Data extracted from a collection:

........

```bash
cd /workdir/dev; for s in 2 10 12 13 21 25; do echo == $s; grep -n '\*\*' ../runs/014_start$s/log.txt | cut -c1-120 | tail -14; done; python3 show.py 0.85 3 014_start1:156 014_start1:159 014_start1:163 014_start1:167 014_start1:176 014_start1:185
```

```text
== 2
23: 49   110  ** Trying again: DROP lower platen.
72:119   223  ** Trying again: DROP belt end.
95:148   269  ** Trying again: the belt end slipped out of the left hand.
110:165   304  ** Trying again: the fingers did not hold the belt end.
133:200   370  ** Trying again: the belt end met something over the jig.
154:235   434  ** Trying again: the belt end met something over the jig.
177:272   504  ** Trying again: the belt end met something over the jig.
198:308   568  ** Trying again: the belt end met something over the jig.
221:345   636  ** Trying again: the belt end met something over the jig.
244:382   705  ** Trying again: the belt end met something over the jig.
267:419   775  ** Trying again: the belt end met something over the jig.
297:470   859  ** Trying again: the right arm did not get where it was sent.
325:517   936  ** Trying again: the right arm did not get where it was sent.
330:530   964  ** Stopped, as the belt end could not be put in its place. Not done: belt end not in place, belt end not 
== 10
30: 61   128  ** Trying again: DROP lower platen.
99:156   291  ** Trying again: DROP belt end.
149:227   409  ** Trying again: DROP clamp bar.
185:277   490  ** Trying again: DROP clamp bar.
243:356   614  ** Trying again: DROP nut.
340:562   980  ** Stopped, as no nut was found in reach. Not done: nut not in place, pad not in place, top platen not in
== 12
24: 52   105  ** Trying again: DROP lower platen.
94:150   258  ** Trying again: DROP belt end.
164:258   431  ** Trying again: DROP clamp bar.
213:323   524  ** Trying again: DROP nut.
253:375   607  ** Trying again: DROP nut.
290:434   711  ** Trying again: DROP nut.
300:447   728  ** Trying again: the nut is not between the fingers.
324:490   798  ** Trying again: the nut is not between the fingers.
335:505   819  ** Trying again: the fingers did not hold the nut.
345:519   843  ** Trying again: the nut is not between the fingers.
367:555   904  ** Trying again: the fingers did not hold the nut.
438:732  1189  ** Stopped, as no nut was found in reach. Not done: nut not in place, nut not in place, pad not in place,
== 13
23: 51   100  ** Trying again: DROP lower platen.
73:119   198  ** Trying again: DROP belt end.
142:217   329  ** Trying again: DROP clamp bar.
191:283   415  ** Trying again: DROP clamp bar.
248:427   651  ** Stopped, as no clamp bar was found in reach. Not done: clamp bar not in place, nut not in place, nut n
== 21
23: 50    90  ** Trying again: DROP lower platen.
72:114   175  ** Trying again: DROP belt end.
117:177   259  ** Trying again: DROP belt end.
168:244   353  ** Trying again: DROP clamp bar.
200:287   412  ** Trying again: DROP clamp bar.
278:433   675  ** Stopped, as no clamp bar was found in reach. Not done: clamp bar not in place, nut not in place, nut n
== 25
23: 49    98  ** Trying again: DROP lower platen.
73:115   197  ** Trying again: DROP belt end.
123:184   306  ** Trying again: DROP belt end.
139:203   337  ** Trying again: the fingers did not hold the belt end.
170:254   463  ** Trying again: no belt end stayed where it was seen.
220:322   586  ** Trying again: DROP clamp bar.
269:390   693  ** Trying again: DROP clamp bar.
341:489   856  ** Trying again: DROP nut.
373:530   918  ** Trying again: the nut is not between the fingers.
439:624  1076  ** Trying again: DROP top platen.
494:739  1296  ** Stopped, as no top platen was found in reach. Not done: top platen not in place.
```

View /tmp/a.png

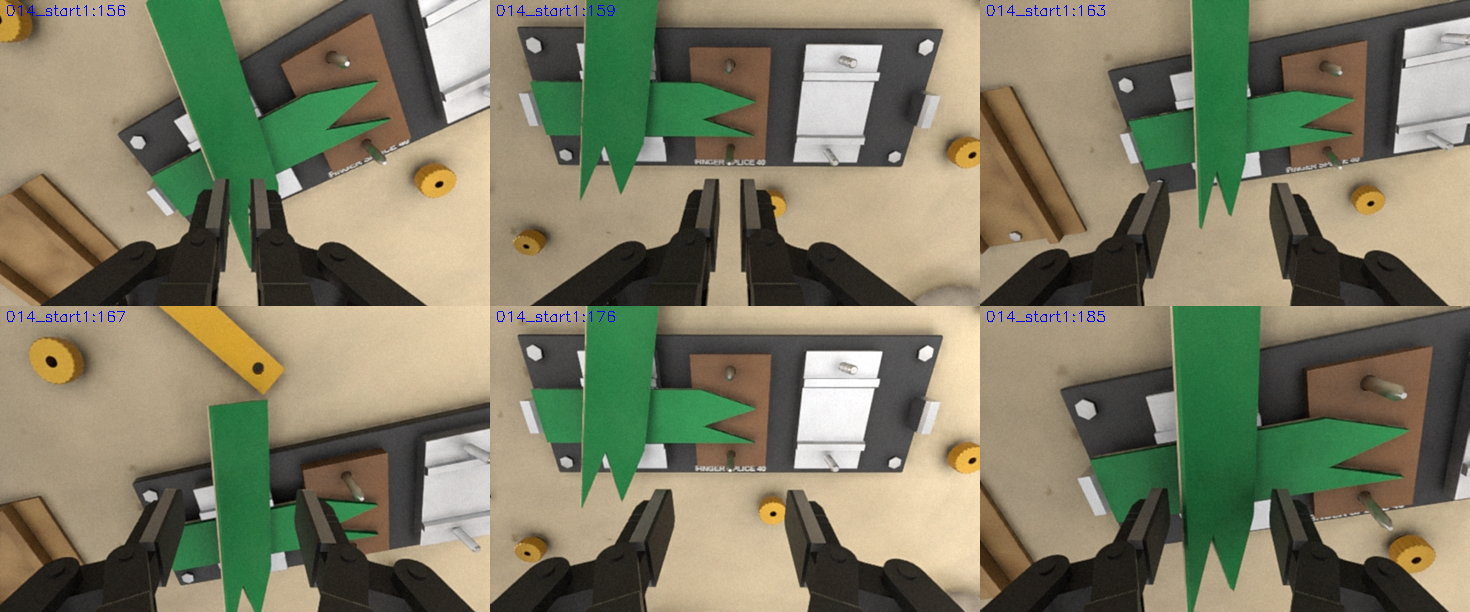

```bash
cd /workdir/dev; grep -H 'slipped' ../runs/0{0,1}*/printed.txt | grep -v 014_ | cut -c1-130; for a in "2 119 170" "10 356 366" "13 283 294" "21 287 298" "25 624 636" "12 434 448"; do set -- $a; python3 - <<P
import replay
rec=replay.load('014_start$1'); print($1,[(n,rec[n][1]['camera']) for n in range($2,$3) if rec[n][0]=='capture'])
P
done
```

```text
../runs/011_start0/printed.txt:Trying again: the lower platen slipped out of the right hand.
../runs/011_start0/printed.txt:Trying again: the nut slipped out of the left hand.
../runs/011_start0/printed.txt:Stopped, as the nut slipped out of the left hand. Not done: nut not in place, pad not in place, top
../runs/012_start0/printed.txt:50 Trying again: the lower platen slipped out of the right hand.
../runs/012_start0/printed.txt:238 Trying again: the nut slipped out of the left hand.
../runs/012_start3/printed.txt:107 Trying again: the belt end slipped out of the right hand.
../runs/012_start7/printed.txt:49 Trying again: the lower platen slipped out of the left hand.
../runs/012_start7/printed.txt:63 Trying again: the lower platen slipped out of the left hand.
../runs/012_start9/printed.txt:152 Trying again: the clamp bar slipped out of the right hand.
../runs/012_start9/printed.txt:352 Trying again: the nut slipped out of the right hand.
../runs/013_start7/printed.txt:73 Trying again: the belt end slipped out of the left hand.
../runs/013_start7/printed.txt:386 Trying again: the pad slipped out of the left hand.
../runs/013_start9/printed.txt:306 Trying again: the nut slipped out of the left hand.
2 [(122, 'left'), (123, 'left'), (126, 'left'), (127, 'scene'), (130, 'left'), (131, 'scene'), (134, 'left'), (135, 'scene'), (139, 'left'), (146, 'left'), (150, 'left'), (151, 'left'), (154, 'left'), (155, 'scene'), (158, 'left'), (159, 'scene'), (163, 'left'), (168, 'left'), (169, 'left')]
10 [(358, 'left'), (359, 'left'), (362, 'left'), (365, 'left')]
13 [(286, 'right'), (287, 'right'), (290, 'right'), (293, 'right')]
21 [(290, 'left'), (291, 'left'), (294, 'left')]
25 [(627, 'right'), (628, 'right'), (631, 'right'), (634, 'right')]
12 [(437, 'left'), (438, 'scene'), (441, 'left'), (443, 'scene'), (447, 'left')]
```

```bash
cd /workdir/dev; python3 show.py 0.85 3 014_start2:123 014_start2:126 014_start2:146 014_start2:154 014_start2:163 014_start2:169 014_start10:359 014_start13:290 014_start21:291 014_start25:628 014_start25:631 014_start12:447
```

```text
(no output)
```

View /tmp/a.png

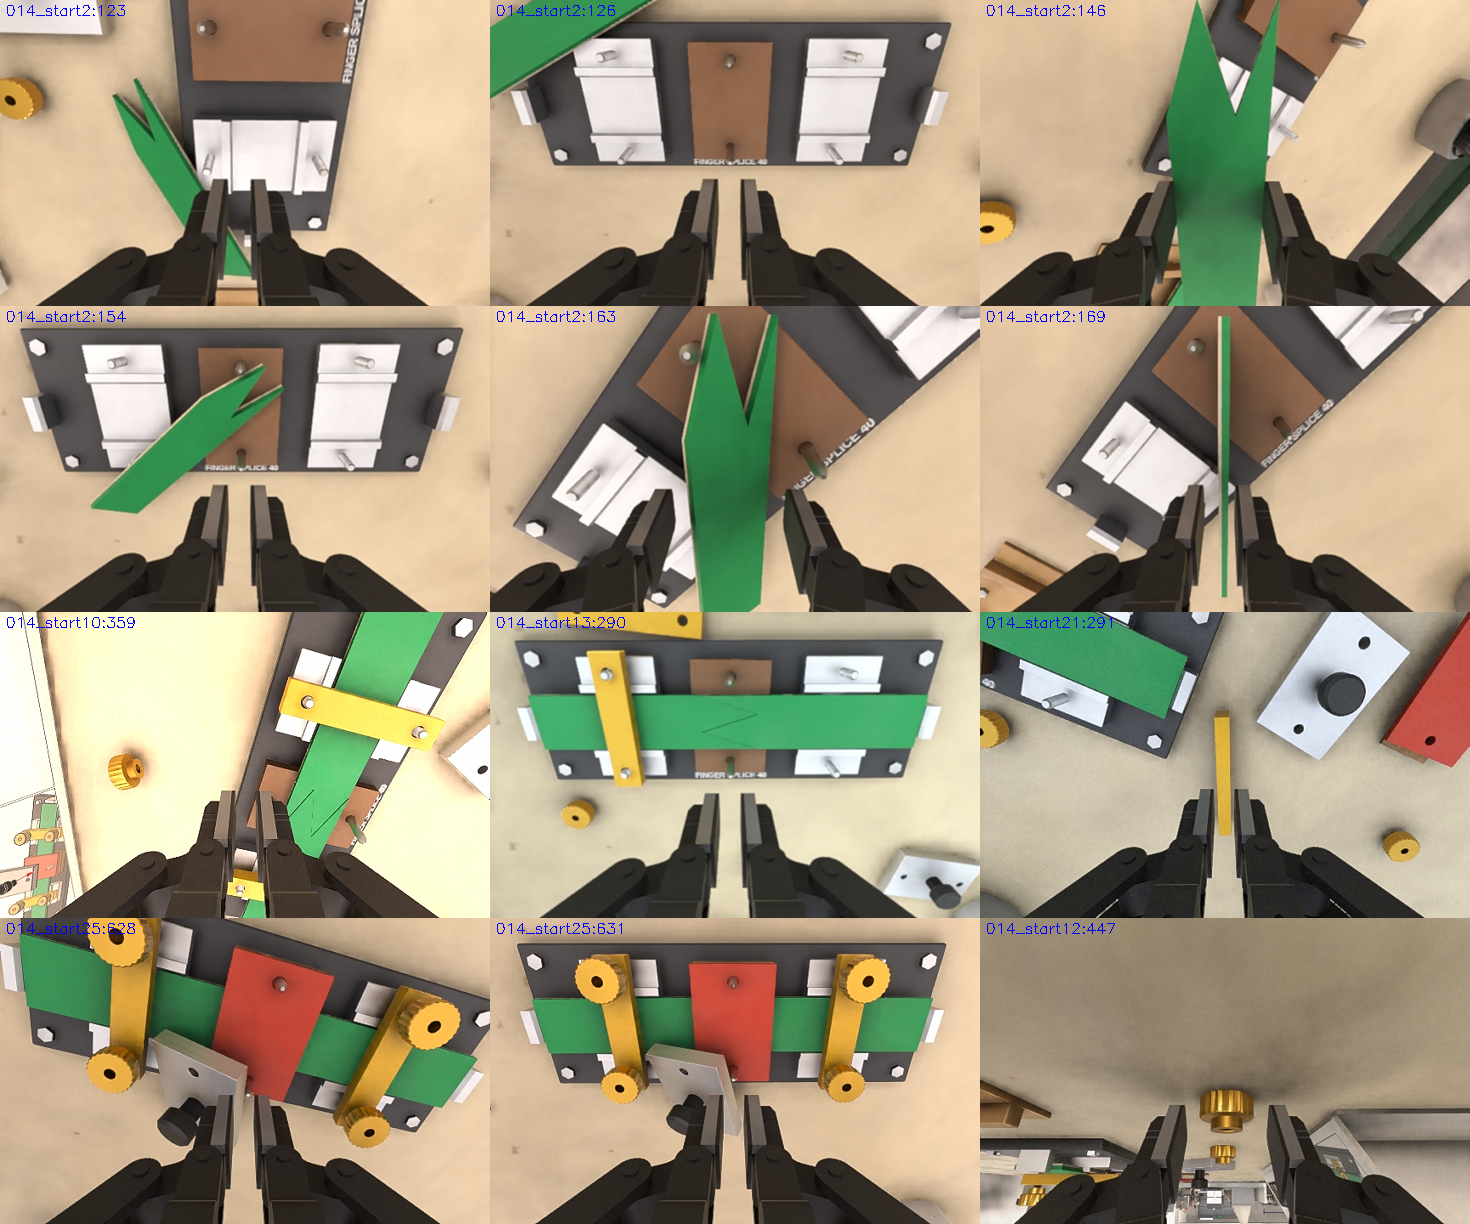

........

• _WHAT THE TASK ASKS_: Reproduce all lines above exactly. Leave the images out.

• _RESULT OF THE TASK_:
```bash
cd /workdir/dev; for s in 2 10 12 13 21 25; do echo == $s; grep -n '\*\*' ../runs/014_start$s/log.txt | cut -c1-120 | tail -14; done; python3 show.py 0.85 3 014_start1:156 014_start1:159 014_start1:163 014_start1:167 014_start1:176 014_start1:185
```

```text
== 2
23: 49   110  ** Trying again: DROP lower platen.
72:119   223  ** Trying again: DROP belt end.
95:148   269  ** Trying again: the belt end slipped out of the left hand.
110:165   304  ** Trying again: the fingers did not hold the belt end.
133:200   370  ** Trying again: the belt end met something over the jig.
154:235   434  ** Trying again: the belt end met something over the jig.
177:272   504  ** Trying again: the belt end met something over the jig.
198:308   568  ** Trying again: the belt end met something over the jig.
221:345   636  ** Trying again: the belt end met something over the jig.
244:382   705  ** Trying again: the belt end met something over the jig.
267:419   775  ** Trying again: the belt end met something over the jig.
297:470   859  ** Trying again: the right arm did not get where it was sent.
325:517   936  ** Trying again: the right arm did not get where it was sent.
330:530   964  ** Stopped, as the belt end could not be put in its place. Not done: belt end not in place, belt end not 
== 10
30: 61   128  ** Trying again: DROP lower platen.
99:156   291  ** Trying again: DROP belt end.
149:227   409  ** Trying again: DROP clamp bar.
185:277   490  ** Trying again: DROP clamp bar.
243:356   614  ** Trying again: DROP nut.
340:562   980  ** Stopped, as no nut was found in reach. Not done: nut not in place, pad not in place, top platen not in
== 12
24: 52   105  ** Trying again: DROP lower platen.
94:150   258  ** Trying again: DROP belt end.
164:258   431  ** Trying again: DROP clamp bar.
213:323   524  ** Trying again: DROP nut.
253:375   607  ** Trying again: DROP nut.
290:434   711  ** Trying again: DROP nut.
300:447   728  ** Trying again: the nut is not between the fingers.
324:490   798  ** Trying again: the nut is not between the fingers.
335:505   819  ** Trying again: the fingers did not hold the nut.
345:519   843  ** Trying again: the nut is not between the fingers.
367:555   904  ** Trying again: the fingers did not hold the nut.
438:732  1189  ** Stopped, as no nut was found in reach. Not done: nut not in place, nut not in place, pad not in place,
== 13
23: 51   100  ** Trying again: DROP lower platen.
73:119   198  ** Trying again: DROP belt end.
142:217   329  ** Trying again: DROP clamp bar.
191:283   415  ** Trying again: DROP clamp bar.
248:427   651  ** Stopped, as no clamp bar was found in reach. Not done: clamp bar not in place, nut not in place, nut n
== 21
23: 50    90  ** Trying again: DROP lower platen.
72:114   175  ** Trying again: DROP belt end.
117:177   259  ** Trying again: DROP belt end.
168:244   353  ** Trying again: DROP clamp bar.
200:287   412  ** Trying again: DROP clamp bar.
278:433   675  ** Stopped, as no clamp bar was found in reach. Not done: clamp bar not in place, nut not in place, nut n
== 25
23: 49    98  ** Trying again: DROP lower platen.
73:115   197  ** Trying again: DROP belt end.
123:184   306  ** Trying again: DROP belt end.
139:203   337  ** Trying again: the fingers did not hold the belt end.
170:254   463  ** Trying again: no belt end stayed where it was seen.
220:322   586  ** Trying again: DROP clamp bar.
269:390   693  ** Trying again: DROP clamp bar.
341:489   856  ** Trying again: DROP nut.
373:530   918  ** Trying again: the nut is not between the fingers.
439:624  1076  ** Trying again: DROP top platen.
494:739  1296  ** Stopped, as no top platen was found in reach. Not done: top platen not in place.
```

View /tmp/a.png


```bash
cd /workdir/dev; grep -H 'slipped' ../runs/0{0,1}*/printed.txt | grep -v 014_ | cut -c1-130; for a in "2 119 170" "10 356 366" "13 283 294" "21 287 298" "25 624 636" "12 434 448"; do set -- $a; python3 - <<P
import replay
rec=replay.load('014_start$1'); print($1,[(n,rec[n][1]['camera']) for n in range($2,$3) if rec[n][0]=='capture'])
P
done
```

```text
../runs/011_start0/printed.txt:Trying again: the lower platen slipped out of the right hand.
../runs/011_start0/printed.txt:Trying again: the nut slipped out of the left hand.
../runs/011_start0/printed.txt:Stopped, as the nut slipped out of the left hand. Not done: nut not in place, pad not in place, top
../runs/012_start0/printed.txt:50 Trying again: the lower platen slipped out of the right hand.
../runs/012_start0/printed.txt:238 Trying again: the nut slipped out of the left hand.
../runs/012_start3/printed.txt:107 Trying again: the belt end slipped out of the right hand.
../runs/012_start7/printed.txt:49 Trying again: the lower platen slipped out of the left hand.
../runs/012_start7/printed.txt:63 Trying again: the lower platen slipped out of the left hand.
../runs/012_start9/printed.txt:152 Trying again: the clamp bar slipped out of the right hand.
../runs/012_start9/printed.txt:352 Trying again: the nut slipped out of the right hand.
../runs/013_start7/printed.txt:73 Trying again: the belt end slipped out of the left hand.
../runs/013_start7/printed.txt:386 Trying again: the pad slipped out of the left hand.
../runs/013_start9/printed.txt:306 Trying again: the nut slipped out of the left hand.
2 [(122, 'left'), (123, 'left'), (126, 'left'), (127, 'scene'), (130, 'left'), (131, 'scene'), (134, 'left'), (135, 'scene'), (139, 'left'), (146, 'left'), (150, 'left'), (151, 'left'), (154, 'left'), (155, 'scene'), (158, 'left'), (159, 'scene'), (163, 'left'), (168, 'left'), (169, 'left')]
10 [(358, 'left'), (359, 'left'), (362, 'left'), (365, 'left')]
13 [(286, 'right'), (287, 'right'), (290, 'right'), (293, 'right')]
21 [(290, 'left'), (291, 'left'), (294, 'left')]
25 [(627, 'right'), (628, 'right'), (631, 'right'), (634, 'right')]
12 [(437, 'left'), (438, 'scene'), (441, 'left'), (443, 'scene'), (447, 'left')]
```

```bash
cd /workdir/dev; python3 show.py 0.85 3 014_start2:123 014_start2:126 014_start2:146 014_start2:154 014_start2:163 014_start2:169 014_start10:359 014_start13:290 014_start21:291 014_start25:628 014_start25:631 014_start12:447
```

```text
(no output)
```

View /tmp/a.png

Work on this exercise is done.